А ещё удалось добиться весьма сносного снабжения. И в этом несколько и я помог. В Киеве, Харькове, в Полтаве… Везде на юге Малороссии были сделаны большие запасы еды, пороха, боеприпасов, даже коней. Это так животворят реальные, а не обещанные, деньги. Если есть порядок с оплатой, то найдутся те, кто захочет заработать. Я платил деньгами Фонда, но был уверен, что все верну, как только до армии дойдут обещанные суммы, выделенные на войну.
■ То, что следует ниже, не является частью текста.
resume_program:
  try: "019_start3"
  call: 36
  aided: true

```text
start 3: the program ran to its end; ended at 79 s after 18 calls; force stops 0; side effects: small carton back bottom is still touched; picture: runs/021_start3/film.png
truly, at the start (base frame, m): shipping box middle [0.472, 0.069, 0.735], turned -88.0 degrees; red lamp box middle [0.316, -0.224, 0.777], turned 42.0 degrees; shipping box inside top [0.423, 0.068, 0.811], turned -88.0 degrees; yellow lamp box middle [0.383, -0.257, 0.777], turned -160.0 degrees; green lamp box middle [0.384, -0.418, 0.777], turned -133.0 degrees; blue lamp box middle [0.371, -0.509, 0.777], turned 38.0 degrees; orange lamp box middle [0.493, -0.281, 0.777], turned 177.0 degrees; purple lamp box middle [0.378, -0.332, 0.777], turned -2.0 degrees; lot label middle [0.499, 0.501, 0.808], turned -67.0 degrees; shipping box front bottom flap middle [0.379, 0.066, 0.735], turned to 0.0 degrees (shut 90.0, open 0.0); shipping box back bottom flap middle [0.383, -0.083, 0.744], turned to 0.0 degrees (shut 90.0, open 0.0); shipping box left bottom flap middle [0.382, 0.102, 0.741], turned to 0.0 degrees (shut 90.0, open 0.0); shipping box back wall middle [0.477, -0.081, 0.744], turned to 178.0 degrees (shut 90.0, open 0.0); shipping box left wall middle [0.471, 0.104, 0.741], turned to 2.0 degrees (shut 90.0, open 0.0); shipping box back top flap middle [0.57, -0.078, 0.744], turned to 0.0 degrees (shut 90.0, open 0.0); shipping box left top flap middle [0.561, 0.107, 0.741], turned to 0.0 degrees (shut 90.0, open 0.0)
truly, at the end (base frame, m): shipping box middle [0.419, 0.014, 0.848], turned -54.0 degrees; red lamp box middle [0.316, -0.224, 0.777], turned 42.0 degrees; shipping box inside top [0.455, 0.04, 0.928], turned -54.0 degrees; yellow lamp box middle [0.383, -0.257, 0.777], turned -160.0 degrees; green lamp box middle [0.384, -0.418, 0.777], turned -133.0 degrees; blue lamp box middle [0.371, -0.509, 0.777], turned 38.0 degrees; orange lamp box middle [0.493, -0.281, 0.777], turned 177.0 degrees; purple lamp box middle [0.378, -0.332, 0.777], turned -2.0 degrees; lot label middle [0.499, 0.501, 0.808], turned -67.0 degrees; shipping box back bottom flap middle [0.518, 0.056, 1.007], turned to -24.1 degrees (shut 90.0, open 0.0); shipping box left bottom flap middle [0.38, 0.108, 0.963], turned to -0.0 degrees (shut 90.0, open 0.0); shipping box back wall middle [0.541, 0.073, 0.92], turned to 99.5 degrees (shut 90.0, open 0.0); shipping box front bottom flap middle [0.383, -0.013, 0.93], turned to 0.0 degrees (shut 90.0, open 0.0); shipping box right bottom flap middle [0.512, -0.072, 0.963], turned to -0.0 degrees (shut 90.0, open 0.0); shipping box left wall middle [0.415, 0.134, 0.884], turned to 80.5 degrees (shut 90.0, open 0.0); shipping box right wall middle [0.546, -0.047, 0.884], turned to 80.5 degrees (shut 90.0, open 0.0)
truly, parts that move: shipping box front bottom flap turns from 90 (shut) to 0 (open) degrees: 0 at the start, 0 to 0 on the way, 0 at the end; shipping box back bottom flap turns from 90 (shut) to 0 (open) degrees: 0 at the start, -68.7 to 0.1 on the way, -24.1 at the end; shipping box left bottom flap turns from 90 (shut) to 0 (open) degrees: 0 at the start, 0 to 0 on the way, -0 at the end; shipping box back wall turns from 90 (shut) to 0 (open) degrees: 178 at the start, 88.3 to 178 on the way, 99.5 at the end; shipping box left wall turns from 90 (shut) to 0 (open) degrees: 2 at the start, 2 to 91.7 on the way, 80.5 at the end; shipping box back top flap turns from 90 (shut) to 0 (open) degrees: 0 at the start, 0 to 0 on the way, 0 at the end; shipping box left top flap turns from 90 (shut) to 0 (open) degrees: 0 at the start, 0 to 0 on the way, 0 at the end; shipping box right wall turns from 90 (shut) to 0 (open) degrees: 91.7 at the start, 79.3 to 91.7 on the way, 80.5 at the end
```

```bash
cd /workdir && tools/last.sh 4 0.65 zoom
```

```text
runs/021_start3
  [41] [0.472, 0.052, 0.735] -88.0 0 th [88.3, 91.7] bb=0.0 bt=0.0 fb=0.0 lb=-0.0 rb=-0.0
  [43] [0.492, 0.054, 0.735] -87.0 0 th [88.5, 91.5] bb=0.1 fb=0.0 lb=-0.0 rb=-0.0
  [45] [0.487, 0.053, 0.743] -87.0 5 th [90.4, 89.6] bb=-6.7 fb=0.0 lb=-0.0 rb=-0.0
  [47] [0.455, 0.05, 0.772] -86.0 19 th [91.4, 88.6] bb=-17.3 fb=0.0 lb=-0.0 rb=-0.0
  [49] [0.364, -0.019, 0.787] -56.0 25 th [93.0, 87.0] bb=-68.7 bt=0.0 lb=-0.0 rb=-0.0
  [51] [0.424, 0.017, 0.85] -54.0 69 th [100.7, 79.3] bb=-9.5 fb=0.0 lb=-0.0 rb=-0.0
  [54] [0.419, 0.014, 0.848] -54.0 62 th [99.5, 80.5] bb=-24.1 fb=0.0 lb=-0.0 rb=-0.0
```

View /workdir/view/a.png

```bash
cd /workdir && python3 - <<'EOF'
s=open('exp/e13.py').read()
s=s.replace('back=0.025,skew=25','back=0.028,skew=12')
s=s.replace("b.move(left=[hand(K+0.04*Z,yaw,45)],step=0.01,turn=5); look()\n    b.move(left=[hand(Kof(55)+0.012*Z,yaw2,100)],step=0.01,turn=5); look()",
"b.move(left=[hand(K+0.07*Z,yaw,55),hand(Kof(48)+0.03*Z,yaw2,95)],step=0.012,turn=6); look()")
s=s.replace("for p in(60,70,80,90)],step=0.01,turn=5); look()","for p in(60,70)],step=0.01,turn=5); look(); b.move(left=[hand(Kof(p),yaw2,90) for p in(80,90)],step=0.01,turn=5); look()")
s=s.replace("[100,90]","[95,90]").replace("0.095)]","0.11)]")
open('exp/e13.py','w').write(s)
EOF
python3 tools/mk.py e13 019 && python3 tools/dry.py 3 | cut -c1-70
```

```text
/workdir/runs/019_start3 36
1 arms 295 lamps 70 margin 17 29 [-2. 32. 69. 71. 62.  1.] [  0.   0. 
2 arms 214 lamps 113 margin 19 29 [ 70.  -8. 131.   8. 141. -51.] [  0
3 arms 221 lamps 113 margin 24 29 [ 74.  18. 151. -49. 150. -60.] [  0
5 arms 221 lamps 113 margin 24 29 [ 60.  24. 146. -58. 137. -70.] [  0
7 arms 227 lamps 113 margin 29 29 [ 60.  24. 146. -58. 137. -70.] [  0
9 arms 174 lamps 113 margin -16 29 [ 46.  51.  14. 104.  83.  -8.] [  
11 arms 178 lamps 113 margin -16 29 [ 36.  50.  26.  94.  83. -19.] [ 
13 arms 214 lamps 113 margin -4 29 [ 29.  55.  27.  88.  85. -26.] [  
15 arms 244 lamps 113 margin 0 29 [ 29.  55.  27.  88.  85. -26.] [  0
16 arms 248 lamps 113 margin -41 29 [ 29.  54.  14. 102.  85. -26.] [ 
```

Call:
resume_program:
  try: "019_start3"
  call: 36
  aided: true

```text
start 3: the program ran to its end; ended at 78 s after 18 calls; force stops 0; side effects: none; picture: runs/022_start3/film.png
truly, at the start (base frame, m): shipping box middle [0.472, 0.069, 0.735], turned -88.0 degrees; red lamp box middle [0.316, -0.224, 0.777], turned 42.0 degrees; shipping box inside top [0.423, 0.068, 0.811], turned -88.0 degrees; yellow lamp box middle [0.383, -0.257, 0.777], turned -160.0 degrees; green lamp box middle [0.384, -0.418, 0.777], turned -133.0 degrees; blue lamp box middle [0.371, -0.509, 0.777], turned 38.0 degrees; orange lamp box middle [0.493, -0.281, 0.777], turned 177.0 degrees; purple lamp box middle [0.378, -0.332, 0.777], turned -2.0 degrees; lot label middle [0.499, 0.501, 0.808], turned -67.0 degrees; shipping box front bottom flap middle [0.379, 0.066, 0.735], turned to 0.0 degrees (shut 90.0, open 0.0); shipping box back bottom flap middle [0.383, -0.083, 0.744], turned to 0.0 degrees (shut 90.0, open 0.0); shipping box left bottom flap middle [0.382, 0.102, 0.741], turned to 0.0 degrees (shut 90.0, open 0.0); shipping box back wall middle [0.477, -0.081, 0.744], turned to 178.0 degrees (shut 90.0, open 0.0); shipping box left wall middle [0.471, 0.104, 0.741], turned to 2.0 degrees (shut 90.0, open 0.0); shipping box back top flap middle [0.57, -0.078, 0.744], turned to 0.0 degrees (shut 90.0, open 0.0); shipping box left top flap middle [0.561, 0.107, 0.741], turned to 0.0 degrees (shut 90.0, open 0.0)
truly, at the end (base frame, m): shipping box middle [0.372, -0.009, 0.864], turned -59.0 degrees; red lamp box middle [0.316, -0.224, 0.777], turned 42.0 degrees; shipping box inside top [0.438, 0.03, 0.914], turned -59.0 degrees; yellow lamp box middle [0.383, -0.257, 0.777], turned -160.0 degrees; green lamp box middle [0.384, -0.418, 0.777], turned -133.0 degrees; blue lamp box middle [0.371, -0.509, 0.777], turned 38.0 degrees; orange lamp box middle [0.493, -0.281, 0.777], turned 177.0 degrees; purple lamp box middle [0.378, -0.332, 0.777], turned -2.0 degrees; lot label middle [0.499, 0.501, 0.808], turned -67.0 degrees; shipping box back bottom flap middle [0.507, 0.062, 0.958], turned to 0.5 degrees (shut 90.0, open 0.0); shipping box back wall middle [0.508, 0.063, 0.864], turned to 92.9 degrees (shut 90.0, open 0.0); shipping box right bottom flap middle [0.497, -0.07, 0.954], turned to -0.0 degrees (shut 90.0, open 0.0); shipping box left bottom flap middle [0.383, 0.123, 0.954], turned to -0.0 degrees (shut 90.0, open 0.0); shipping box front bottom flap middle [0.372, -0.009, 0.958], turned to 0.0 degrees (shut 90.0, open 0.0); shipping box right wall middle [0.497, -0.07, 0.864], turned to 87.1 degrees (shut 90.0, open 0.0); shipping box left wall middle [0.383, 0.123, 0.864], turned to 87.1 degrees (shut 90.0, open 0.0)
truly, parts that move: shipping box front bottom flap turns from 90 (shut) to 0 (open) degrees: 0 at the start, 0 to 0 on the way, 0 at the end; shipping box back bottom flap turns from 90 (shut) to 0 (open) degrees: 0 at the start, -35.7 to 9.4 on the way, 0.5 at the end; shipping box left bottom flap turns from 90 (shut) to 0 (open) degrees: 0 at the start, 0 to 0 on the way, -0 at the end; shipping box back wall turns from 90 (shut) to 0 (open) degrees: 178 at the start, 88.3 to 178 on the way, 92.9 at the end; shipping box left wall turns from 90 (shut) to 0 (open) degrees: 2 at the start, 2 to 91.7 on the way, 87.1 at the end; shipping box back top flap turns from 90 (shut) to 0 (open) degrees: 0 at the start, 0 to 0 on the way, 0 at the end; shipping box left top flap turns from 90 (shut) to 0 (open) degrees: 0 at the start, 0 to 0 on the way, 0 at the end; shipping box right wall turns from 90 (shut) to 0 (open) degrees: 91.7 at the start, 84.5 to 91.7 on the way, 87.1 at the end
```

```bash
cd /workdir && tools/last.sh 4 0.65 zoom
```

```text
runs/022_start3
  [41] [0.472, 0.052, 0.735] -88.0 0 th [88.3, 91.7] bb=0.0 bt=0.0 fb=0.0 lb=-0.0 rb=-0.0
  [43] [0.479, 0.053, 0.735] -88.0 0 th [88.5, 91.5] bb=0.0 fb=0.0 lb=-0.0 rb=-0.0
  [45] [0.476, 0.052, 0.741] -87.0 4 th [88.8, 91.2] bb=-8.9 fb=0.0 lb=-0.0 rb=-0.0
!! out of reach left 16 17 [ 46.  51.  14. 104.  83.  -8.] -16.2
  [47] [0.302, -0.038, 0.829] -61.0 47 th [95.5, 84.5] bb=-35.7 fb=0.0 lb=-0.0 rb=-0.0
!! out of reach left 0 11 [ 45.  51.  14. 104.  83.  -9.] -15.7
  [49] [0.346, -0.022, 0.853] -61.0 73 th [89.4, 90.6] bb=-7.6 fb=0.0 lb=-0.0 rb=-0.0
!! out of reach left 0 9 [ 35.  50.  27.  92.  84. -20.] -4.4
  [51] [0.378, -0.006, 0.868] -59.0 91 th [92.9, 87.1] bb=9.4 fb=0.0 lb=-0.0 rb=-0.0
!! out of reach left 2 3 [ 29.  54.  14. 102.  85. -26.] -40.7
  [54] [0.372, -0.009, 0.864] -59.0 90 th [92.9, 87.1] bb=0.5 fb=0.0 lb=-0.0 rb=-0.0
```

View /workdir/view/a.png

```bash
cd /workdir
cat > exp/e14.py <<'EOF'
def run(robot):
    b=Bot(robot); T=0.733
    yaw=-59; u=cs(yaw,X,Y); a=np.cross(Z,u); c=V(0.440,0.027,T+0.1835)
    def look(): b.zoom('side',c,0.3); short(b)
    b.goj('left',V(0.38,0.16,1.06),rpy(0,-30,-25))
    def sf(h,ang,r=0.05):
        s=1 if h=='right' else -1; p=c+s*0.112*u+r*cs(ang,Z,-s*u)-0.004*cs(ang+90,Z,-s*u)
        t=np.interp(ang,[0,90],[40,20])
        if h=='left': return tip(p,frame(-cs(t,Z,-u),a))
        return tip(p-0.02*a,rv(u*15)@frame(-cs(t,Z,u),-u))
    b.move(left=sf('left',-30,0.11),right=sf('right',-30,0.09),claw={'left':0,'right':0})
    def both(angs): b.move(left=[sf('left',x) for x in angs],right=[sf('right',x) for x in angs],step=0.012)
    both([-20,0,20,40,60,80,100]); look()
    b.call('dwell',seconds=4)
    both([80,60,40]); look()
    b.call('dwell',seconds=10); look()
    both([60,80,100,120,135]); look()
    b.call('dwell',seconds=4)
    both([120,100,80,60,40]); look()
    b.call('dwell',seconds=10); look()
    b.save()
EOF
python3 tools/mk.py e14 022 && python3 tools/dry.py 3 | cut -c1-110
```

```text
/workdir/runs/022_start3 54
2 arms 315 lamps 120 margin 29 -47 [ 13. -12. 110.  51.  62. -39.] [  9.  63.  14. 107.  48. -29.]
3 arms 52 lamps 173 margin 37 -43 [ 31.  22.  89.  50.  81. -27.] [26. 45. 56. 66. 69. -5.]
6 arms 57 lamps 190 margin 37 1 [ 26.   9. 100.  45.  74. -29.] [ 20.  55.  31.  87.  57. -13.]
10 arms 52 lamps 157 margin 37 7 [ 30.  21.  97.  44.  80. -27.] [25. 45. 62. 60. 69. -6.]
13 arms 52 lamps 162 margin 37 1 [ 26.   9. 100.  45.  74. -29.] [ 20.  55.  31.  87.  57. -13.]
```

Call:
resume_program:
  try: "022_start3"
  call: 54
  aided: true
Может быть, впервые за последнее время, как бы не за столетие, но Россия была готова к затяжной войне, не менее, чем на пару лет. Подобного о турках сказать я не берусь. Хотя и не стоит недооценивать Османскую империю. Им есть еще куда затягивать пояса и продолжать драться.
— Ваше высокопревосходительство, я прибыл к вам. С надеждой и верой уповаю на то, что вы дозволите мне отлучиться в Петербург, — стоял я по стойке «смирно» в шатре русского главнокомандующего.
Когда мы прибыли, Миних принял меня незамедлительно. Причём я видел, что русская армия сейчас готовится к более активным действиям. И у командующего явно хватает забот.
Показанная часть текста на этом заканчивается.